NEW YORK, Nov. 12 -- China's efforts in fighting poverty over the past decades has been "a huge success" amid the sustained growth in the country driven by reform and opening-up, a U.S. development economist and Nobel laureate has said.
"China has experimented a lot to find ways to improve economic development and to reduce poverty, and in that process, it's been very successful," Michael Kremer, a Harvard professor whose research examines education and health in developing countries, immigration and globalization, told Xinhua in a recent interview.
A decentralized approach "combined with appropriate incentives has been a powerful ingredient behind China's success in fighting poverty," said Kremer, who received the 2019 Nobel Prize in Economics, together with MIT professors Esther Duflo and Abhijit Banerjee for their "experimental approach to alleviating global poverty."
Another element behind China's success in poverty relief "is the process of experimentation," in which new policies are often introduced in a particular region before being spread more broadly, according to him.

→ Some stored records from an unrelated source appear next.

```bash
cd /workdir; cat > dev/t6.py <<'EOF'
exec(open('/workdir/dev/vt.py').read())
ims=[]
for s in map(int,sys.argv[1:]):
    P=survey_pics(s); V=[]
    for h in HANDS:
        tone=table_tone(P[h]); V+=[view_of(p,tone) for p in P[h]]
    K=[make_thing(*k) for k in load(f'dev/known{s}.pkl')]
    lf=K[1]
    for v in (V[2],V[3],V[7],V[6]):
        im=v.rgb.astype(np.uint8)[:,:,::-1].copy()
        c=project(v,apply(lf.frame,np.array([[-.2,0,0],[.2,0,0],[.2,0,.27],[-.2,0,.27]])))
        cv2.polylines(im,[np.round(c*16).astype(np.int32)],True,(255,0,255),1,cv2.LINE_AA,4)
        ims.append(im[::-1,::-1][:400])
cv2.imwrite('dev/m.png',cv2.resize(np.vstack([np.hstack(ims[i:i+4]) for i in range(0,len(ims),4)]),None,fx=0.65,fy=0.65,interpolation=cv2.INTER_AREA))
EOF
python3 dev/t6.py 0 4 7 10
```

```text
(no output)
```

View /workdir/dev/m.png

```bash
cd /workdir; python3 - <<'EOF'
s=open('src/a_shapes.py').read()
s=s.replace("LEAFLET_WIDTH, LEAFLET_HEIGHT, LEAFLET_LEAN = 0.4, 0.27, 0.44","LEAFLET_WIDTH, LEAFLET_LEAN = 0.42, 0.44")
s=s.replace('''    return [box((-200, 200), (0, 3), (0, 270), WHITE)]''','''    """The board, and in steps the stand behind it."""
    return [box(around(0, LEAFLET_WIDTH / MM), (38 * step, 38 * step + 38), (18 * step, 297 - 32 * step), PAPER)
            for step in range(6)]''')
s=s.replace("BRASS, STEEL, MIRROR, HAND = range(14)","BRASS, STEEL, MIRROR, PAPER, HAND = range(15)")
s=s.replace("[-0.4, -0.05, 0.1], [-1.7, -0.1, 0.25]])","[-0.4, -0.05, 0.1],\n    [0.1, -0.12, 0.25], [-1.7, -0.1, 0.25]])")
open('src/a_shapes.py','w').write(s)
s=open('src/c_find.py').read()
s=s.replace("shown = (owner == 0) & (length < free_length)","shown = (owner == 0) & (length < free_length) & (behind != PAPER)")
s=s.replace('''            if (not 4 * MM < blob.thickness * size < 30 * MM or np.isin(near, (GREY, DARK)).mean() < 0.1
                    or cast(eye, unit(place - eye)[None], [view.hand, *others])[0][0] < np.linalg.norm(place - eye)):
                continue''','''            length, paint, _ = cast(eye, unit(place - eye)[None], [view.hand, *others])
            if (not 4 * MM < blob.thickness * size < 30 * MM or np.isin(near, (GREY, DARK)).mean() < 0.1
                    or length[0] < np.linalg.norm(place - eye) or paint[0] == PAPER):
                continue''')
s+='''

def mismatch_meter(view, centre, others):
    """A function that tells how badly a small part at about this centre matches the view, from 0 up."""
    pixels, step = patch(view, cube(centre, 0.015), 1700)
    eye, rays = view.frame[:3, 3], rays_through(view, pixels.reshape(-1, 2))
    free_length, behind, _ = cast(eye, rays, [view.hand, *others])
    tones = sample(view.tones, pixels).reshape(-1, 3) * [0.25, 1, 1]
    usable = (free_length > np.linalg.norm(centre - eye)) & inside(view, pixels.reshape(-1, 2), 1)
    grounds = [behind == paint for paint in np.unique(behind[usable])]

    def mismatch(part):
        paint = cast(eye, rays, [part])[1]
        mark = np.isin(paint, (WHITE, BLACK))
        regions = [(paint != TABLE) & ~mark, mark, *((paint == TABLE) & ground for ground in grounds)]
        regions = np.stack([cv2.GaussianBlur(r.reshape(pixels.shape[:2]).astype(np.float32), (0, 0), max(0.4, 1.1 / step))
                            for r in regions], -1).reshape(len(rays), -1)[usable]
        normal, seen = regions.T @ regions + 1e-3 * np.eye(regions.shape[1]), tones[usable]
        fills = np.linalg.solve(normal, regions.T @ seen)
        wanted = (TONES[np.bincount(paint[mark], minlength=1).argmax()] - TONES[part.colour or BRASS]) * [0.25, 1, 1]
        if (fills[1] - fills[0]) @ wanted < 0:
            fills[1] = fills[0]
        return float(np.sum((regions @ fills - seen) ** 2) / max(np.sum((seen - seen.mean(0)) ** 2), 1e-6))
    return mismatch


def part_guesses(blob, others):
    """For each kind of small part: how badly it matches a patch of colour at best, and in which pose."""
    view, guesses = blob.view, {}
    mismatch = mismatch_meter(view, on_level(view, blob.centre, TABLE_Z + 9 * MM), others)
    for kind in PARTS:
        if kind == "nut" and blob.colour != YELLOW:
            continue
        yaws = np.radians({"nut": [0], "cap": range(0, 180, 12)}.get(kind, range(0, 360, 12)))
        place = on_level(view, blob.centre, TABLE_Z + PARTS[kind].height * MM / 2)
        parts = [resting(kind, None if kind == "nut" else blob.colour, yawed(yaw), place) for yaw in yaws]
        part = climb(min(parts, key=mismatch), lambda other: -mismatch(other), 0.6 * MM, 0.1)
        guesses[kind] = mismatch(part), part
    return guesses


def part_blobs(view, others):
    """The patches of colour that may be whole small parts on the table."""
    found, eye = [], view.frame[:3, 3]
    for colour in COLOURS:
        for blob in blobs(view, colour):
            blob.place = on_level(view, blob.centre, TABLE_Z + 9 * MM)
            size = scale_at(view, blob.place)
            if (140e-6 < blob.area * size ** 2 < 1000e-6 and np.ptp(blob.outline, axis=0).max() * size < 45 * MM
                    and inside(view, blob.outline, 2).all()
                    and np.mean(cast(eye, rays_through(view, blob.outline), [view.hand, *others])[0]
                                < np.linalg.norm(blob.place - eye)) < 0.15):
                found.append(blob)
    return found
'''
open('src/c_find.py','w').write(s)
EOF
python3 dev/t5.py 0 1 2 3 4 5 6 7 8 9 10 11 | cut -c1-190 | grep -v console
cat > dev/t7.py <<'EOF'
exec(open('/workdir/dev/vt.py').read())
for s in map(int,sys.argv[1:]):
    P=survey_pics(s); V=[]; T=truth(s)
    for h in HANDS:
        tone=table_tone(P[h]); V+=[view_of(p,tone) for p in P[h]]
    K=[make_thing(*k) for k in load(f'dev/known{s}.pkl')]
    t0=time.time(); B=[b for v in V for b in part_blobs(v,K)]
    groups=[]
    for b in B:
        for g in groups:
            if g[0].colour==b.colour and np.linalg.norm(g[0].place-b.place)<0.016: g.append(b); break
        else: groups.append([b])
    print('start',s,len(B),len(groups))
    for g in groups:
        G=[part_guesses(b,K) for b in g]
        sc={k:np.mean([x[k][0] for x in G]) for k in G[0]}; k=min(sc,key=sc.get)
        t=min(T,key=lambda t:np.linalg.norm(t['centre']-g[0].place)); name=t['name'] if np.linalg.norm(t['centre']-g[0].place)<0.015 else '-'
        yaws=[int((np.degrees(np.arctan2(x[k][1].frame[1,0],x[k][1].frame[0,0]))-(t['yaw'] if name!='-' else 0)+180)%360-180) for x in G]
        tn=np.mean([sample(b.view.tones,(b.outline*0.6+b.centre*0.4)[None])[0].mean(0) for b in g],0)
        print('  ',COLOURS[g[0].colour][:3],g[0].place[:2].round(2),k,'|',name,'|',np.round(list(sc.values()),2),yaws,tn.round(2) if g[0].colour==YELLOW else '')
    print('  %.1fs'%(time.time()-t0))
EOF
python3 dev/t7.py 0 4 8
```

China has made historic achievements in fighting poverty, making the country a major contributor to the world's poverty reduction endeavors.
Since the founding of the People's Republic of China in 1949, it has lifted over 800 million people out of poverty, which represent over 70 percent of global poverty reduction.
A whole set of reforms and openness are important drivers for China's robust growth for decades, the development economist said.
"One of the things that's particularly amazing about China is not only the extremely high growth rates, but those have been sustained for four decades ... So that type of consistent growth is very rare," said Kremer, highlighting the country's principle of trying to get economic growth through openness and its overall economic reform.
The Nobel laureate noted that the country's attention to a social safety net is "very valuable."
As China has grown, the country is trying to address the problem of individuals who are poor for a variety of reasons and tries to provide a social safety net, whether that's through education system, healthcare system or pensions, said Kremer.
The development economist said it is a long and arduous task to ease poverty and improve people's well-being.
"In China's case, there's the added dimension of the huge migration that leaves so many elderly people separated from their families," Kremer said.
"So devising ways not just to address the economic needs of the elderly, but also the broader health needs and the social needs, is going to be a very important challenge for China going forward," he said, noting the country's approach of trying to be open and trying to experiment is conducive to addressing the challenges.
China still had 16.6 million rural people living below the national poverty line at the end of 2018, with more than half of them living in the country's less-developed western region.
The country aims to wipe out extreme poverty by 2020, 10 years earlier than the deadline set by the United Nations in its 2030 Agenda for Sustainable Development and its 17 Sustainable Development Goals.